高感度はα9・α7IIIに対して、α7RIIIは弱い

 今回、如実に感じたのは、去年α7RIIIをメイン機にしていて、今回α9をメイン機にしたことで、まあRAW現像時の耐性がハンパなくいいです。これは、後輩に貸したα7IIIでもそう。RAW現像時に2~3段ぐらい上げてもヘッチャラですから。α7RIIIだと特に暗闇が映っていたりすると、そこのノイズが結構増してきます。

 なので、あまりしゃんしゃんのような暗い祭りなんかでは、には欲張ってα7RIIIはオススメしないですね。これから登場するα7RIVになってどうなるかとう感じもしますが、やはり画素数上がりすぎるのは苦しいのかな…。

APS-Cとフルサイズで異なるRAW現像耐性

 一方で、もう1つ感じたのは、APS-C機とフルサイズ機でのRAW現像時の耐性の話。もちろん、高感度にフルサイズの方が強くて、APS-Cの方が弱いというのは当たり前なのですが、RAW現像をする際に、フルサイズなら全然起こせてくるものが、APS-C機だと起きてこない(というか、ノイズが乗る段数が低い)ので、このあたりも注意が必要です。

 正直、私自身、ここ最近フルサイズでの撮影が当たり前になっているので、こういう風にRAW現像をして改めてその違いを感じました。今回はAPS-C機はα6400でしたが、やはり、SONYのAPS-C機には裏面照射センサーが載ってきていないというのも、こういう場面では如実に差が出てしまうのかもしれません。

年々使わなくなる望遠域

 今年も毎年恒例、焦点距離ごとで仕分けをしてみました。

望遠域

 このグラフを見るととてもよく分るとおり、ホントに年々、望遠を使わなくなってきています。最後の終盤に、135mm F1.8 GMと85mm F1.8も使っていますが、その枚数は全体の1割にも満たないので、それを除いたとしても、それほど大きな変化には繋がっていないと思います。

 これも、以前にも書き留めていたと思うのですが、普通の一般客として外で撮影するのと、関係者として中で撮影するのとの違いが影響している気がします。ただ、2017年と2018年は智頭街道の割合が高く、今年は過去一番というほど若桜街道の比率が高かったのですが、それでもこの焦点距離ということは、やはりベースはナナニッパなんでしょうね。

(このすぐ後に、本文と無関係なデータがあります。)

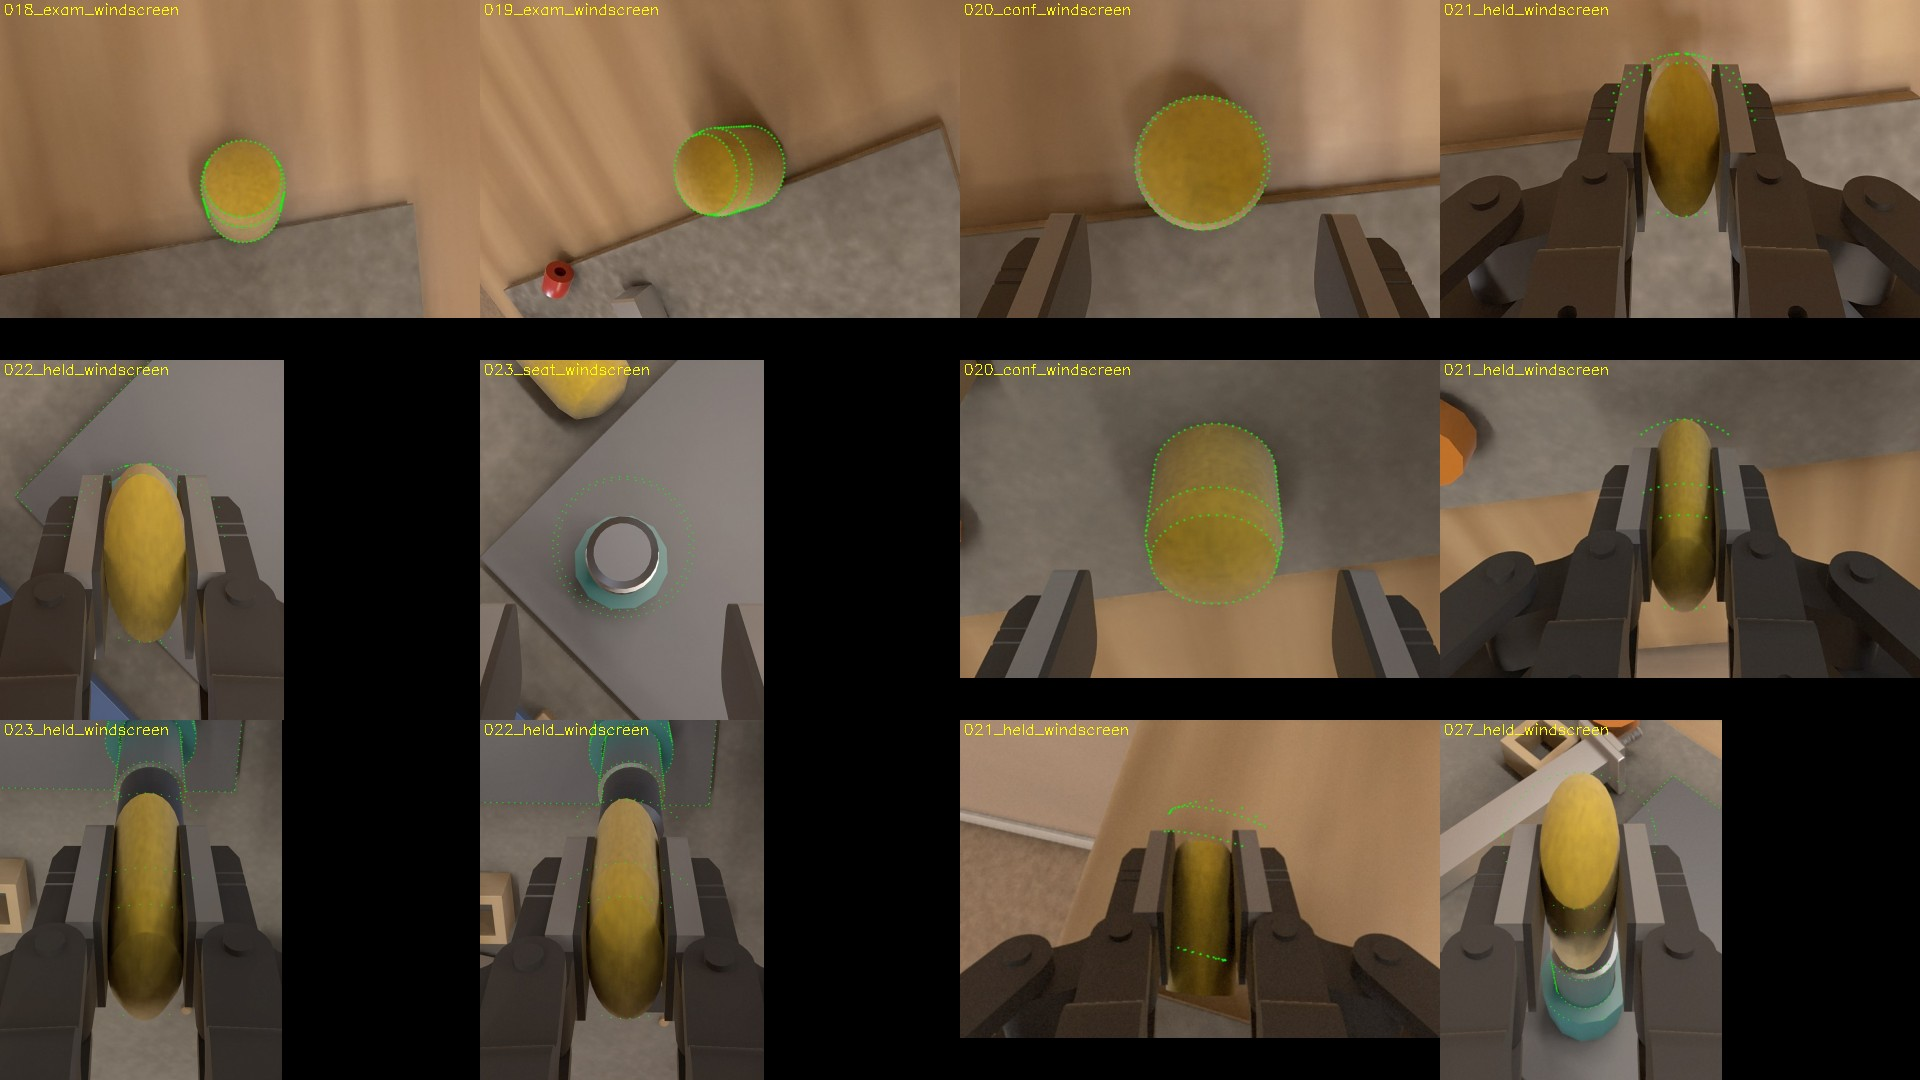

 やはり、印象としては、普段練習をしているときよりも望遠を使いません。というか、正しく言うと「望遠が使えない」んですよね。やはり、両サイドでの撮影では背後に歩道があるので下がれないし、中で撮影をする場合も、前の連やスタッフが居たりすると下がれない。だから、今回は初めて「70mmでも苦しいなぁ」と思ったし、「135mmの単焦点は使いづらい」という気もしました。

広角域

 広角側は、ほとんど傾向としては去年と同じですね。特に今年は、広角気味の引きの画は、後輩のサブカメラマンにお願いしていたので、あまり撮ってはないんですけどね

 ただ、今回気になったのは、やはり広角レンズを付けると、広角側を多用してしまうって事ですよね。もちろん、広角ならではの広い画もいいんだけど、あまりそれが誇張されてもどうなのかな…と。私の場合、どうしてもメインが望遠域でナナニッパで撮影をしているので、広角で撮るのってパパッと撮る程度。そうなると、あんまり画角変えずにササッと撮ってしまって、後で見て「えらい、広角だなぁ…」と。注意していたつもりなんだけど、集合写真でもやらかしてしまっていたし。

 そういう意味では、望遠域での反省点も踏まえると、来年は、あえて24-105mm F4という選択肢もありかもしれません。タムロンが出している35-150mm F2.8-4ってのも面白いかもね。ただ、望遠がF4は無理だな…。

傾ける勇気

 今回、というかこれまで傾けて撮影するなんて全然考えてなかったんですけど、あるときに他の方のしゃんしゃん祭の写真を見ていて、傾けた感じでカッコいいなぁと思ってたんです。で、練習の時点でたまたま傾いていた写真が撮れていて、それが案外雰囲気が良くて、ちょっと意図的に傾けてみても良いかなぁと。

 で、今回、第一部で「試しにやってみるかなぁ」と思って撮ってみたら、案外イケてたんですよね。なので、そのまま、第二部の本編では、ほとんど傾けて撮影しちゃってました。

進行方向を上げる?下げる?

 これは、第一部で撮影をしながらどうなのかな?とずっと考えながら撮影していました。サーキットでも傾けるとかってよくするのですが、そういう場合って、マシンの脱出方向に上向き目にすることが多い。

 となると、しゃんしゃんの場合で考えれば、進行方向に対してあげた方がいいのか?。

 基本的には、進行方向に上げた方がいいというのが私の結論かな。傘を上げたり、降ったりすると、どうしても傘は人の前にあるから、進行方向側を広げた方がいいだろうと。

 ただ、第二部では逆パターンで、進行方向を下げた写真も撮ったのですが、それはそれで悪くない。奥行きをどう出したいかと、あとは背景に強い光源があるときは、あえてそれで誤魔化すというのも手段の1つ。

事前に撮影ショットの確認

 これはもう私個人の問題なので、普通の人にはあまり関係が無いと思います。

 私の場合は、取り急ぎ、スライドショーで納品しないといけないという命題がここ何年か続いているのですが、その時に曲に合わせて作るんですよね。しかも、ある程度振りを合わせて…。なので、「このシーンでこういう写真を使いたい…」というイメージがあるのですが、今年はあまりその点を確認せずに撮影してしまったので、あとで「あれがない」「これがない」というのが結構ありました

 いやあ、こういうのはちゃんと事前に確認しておかないとダメですわ。